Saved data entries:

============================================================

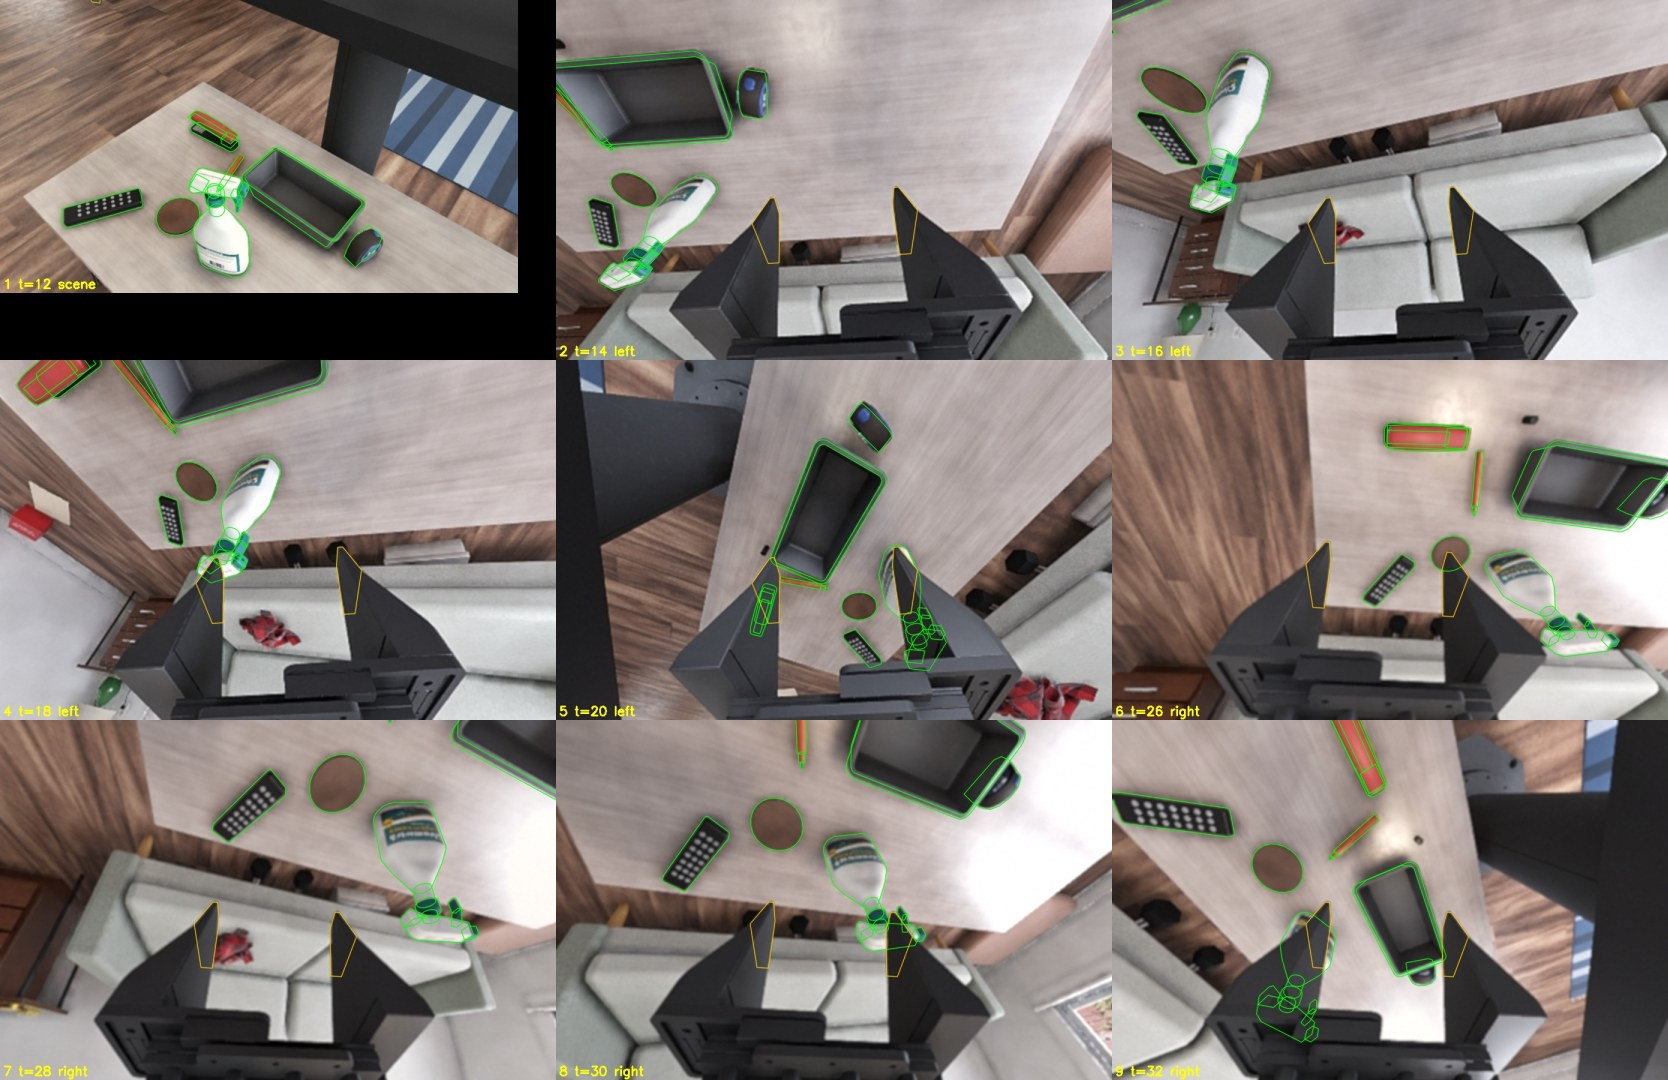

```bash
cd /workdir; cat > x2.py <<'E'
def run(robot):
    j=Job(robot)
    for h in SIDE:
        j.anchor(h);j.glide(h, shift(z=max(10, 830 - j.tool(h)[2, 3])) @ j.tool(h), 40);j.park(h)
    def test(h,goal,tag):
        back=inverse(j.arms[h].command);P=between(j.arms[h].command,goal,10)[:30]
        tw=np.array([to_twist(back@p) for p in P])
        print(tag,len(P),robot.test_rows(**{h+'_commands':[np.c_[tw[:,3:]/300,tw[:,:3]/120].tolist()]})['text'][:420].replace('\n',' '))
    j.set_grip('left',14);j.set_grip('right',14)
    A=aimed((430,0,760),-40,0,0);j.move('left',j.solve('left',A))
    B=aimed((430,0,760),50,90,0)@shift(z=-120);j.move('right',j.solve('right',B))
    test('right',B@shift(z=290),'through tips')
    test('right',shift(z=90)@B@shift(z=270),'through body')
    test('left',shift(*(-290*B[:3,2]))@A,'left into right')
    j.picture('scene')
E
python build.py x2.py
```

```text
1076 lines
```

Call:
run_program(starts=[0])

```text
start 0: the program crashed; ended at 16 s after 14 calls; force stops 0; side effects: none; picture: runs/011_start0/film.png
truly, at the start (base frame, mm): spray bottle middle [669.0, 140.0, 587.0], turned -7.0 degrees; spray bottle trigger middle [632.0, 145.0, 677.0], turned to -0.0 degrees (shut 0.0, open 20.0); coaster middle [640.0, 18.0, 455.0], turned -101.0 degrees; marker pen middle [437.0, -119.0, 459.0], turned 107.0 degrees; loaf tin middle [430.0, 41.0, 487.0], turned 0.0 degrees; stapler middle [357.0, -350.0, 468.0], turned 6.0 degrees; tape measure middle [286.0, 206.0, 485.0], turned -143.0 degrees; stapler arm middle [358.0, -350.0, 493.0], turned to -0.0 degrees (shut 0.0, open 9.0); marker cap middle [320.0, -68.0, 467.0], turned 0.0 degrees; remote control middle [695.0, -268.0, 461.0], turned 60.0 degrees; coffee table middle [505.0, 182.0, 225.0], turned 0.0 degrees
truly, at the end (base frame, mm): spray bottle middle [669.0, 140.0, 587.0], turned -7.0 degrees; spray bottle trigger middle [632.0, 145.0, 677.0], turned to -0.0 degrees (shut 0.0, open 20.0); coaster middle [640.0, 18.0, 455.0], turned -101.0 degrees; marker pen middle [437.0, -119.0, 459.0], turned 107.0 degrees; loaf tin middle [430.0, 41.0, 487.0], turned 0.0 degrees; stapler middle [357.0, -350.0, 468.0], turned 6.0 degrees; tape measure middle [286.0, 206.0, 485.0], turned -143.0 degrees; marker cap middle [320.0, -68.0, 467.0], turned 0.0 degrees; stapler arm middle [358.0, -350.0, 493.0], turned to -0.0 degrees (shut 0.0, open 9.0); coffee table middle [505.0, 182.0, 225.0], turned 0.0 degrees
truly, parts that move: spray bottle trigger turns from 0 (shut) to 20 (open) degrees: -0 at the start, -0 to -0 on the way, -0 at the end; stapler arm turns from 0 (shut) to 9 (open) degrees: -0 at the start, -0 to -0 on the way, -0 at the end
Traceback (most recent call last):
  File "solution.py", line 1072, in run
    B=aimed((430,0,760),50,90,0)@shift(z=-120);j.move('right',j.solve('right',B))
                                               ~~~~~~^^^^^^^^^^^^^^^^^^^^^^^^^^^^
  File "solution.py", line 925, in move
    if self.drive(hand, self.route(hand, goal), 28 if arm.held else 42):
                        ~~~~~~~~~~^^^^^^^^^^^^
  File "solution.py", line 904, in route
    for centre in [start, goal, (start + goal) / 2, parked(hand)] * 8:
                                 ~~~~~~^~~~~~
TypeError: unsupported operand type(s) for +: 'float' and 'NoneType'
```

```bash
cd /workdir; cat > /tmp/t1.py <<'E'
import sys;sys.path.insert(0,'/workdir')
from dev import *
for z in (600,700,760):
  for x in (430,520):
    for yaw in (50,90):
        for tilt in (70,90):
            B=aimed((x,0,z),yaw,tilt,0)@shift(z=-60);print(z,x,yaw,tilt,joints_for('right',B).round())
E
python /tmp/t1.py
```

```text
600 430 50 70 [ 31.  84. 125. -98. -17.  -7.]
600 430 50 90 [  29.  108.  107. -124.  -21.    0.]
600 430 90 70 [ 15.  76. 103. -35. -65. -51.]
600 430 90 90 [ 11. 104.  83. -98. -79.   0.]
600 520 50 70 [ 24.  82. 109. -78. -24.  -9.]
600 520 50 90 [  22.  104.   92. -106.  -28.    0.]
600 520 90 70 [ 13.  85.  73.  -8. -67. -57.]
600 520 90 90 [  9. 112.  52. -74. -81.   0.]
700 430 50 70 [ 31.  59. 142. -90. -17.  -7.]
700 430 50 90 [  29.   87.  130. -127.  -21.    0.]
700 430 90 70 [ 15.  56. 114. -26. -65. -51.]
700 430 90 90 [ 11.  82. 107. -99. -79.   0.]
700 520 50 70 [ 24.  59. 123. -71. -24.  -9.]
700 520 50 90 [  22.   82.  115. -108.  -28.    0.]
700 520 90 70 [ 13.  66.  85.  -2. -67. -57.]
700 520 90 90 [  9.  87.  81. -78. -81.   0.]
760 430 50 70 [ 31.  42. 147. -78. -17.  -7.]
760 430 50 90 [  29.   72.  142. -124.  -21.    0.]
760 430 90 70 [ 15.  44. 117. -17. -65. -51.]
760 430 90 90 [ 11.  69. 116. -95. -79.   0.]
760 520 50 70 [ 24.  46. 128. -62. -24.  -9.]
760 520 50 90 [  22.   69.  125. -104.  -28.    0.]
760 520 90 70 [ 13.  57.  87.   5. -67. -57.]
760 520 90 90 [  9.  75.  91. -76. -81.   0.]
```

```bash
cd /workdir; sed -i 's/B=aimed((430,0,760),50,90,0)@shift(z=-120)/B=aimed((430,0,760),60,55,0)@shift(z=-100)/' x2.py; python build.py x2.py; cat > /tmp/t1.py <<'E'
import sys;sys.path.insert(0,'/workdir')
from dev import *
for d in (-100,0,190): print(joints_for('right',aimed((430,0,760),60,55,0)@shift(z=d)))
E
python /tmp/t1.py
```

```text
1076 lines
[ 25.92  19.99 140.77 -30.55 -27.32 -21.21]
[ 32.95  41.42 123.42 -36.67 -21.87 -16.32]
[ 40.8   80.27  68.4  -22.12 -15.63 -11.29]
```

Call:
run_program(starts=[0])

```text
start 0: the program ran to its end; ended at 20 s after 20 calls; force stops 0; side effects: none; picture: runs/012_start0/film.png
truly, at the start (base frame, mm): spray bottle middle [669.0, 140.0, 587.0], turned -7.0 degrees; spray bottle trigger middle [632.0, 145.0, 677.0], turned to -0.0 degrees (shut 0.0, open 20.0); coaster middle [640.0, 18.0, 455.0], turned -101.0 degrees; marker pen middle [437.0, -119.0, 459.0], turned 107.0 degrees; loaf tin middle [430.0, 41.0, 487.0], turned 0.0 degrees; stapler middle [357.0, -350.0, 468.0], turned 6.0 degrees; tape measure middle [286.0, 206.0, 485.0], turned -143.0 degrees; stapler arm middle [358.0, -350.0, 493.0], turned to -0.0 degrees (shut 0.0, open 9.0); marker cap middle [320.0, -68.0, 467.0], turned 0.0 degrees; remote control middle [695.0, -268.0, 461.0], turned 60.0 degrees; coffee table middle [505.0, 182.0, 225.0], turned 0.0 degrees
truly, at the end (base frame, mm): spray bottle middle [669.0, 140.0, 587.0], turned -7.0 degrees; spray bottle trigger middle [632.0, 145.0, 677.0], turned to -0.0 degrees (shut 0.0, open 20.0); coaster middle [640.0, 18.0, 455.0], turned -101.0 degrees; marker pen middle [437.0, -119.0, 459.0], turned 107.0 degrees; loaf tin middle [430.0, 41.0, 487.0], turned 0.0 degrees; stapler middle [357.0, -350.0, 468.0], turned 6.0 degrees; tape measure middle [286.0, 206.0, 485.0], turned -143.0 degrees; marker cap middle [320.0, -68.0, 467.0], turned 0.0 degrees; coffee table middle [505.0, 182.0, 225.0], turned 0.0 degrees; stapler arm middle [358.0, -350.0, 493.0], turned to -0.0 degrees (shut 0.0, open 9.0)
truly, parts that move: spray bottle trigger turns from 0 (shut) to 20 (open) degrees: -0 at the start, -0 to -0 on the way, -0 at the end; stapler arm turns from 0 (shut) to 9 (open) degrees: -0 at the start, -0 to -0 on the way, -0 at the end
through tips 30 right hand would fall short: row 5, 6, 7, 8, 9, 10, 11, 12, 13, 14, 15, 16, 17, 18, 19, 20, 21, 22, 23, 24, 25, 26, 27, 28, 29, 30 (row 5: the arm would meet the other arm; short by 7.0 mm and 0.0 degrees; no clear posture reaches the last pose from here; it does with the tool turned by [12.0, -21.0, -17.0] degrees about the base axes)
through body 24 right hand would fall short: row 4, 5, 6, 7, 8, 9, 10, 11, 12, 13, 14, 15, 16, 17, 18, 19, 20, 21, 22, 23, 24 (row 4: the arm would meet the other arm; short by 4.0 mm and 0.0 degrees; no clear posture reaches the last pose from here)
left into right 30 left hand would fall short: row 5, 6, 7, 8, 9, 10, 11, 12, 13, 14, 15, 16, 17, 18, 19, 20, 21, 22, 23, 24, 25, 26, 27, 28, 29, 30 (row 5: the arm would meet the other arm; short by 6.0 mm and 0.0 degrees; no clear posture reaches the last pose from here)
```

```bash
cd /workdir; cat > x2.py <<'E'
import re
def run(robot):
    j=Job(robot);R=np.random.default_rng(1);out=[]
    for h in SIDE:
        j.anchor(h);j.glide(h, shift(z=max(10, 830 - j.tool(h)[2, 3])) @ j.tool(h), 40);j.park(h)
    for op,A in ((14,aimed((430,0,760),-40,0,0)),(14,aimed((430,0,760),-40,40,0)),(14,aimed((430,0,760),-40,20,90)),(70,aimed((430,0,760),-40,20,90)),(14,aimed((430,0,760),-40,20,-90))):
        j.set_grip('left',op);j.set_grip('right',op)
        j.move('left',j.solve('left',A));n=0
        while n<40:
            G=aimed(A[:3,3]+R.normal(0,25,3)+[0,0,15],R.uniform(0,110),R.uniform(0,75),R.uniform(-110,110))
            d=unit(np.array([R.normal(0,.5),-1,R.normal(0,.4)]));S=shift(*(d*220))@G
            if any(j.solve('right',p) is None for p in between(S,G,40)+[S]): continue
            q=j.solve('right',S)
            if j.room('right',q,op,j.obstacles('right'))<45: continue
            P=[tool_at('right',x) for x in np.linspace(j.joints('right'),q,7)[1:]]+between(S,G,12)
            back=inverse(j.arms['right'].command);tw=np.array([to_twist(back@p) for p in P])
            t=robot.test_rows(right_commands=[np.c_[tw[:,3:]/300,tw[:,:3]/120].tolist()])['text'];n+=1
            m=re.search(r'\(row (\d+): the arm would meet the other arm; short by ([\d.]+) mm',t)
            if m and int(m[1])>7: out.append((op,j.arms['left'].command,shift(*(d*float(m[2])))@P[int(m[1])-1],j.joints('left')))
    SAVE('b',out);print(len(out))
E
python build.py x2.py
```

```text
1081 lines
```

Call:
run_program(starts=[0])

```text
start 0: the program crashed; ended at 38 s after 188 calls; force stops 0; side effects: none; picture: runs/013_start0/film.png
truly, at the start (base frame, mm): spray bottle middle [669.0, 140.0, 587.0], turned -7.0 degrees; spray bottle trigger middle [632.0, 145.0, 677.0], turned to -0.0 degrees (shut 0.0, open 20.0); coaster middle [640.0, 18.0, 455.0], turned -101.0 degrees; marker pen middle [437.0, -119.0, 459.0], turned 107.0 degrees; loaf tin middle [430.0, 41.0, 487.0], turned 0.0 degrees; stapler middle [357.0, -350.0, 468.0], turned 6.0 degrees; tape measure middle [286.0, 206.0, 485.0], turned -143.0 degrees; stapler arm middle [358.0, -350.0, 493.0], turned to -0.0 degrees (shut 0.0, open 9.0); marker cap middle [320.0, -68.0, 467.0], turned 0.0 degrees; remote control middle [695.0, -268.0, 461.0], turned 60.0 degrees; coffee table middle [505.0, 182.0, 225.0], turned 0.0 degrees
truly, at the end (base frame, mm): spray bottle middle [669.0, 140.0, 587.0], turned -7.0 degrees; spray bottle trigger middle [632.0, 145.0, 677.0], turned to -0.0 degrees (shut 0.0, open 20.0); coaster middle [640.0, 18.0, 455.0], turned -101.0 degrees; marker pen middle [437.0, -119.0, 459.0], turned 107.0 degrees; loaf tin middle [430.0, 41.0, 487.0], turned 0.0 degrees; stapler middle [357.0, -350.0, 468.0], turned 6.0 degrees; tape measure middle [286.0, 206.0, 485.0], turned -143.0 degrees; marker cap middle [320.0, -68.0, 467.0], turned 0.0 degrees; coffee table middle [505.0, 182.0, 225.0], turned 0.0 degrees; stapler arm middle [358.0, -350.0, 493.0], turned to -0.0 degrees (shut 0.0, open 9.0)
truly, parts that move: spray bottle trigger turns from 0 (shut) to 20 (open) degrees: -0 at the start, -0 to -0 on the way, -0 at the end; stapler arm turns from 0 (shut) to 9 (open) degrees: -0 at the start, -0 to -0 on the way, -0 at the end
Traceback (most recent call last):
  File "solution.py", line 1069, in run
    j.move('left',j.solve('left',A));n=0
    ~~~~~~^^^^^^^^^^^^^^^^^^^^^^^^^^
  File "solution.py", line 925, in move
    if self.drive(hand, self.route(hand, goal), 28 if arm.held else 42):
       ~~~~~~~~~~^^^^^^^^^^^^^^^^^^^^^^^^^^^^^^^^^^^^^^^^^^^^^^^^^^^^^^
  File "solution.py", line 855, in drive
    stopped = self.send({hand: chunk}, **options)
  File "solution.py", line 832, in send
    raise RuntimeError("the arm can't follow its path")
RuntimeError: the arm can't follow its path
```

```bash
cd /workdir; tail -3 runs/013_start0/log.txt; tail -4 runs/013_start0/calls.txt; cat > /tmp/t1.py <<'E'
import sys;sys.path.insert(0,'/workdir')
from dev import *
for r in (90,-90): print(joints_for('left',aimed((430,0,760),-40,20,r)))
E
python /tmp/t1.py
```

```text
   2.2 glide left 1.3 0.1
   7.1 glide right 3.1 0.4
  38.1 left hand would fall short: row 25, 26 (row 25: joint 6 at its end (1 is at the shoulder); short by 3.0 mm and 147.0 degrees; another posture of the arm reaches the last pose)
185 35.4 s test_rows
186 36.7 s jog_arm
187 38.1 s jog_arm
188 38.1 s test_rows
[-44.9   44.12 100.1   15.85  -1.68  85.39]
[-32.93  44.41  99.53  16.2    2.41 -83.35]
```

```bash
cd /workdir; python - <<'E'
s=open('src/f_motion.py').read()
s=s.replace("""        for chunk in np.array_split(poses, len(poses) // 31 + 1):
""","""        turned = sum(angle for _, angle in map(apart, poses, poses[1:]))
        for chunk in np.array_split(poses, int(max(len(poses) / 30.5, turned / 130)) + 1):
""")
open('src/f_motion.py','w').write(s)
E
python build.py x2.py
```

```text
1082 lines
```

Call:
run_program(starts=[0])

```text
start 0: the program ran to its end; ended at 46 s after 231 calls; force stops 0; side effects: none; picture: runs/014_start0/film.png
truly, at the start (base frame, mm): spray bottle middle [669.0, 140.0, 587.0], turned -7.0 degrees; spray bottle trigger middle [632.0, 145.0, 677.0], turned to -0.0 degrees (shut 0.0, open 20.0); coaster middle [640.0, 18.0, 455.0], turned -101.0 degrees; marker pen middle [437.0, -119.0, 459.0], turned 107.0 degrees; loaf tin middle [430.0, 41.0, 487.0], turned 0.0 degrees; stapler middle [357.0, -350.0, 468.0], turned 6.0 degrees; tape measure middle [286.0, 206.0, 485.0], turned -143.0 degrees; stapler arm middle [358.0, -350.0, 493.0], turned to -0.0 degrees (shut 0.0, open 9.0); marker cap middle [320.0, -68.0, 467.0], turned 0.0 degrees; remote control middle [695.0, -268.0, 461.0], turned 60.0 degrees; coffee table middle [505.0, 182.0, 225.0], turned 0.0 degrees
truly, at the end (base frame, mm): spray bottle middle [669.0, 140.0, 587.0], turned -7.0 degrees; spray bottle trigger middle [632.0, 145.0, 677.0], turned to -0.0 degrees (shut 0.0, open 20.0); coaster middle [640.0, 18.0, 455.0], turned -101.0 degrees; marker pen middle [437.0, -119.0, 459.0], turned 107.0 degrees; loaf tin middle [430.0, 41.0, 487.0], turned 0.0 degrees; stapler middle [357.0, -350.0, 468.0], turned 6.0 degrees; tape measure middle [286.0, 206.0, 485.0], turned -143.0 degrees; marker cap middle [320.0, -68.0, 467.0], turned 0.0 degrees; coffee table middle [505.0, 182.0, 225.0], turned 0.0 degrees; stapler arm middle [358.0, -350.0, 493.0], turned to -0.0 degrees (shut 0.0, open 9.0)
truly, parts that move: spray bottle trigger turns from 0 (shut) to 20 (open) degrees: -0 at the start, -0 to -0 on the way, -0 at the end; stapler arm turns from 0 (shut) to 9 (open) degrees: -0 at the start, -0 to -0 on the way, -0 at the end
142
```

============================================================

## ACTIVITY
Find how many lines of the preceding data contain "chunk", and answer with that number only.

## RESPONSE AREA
3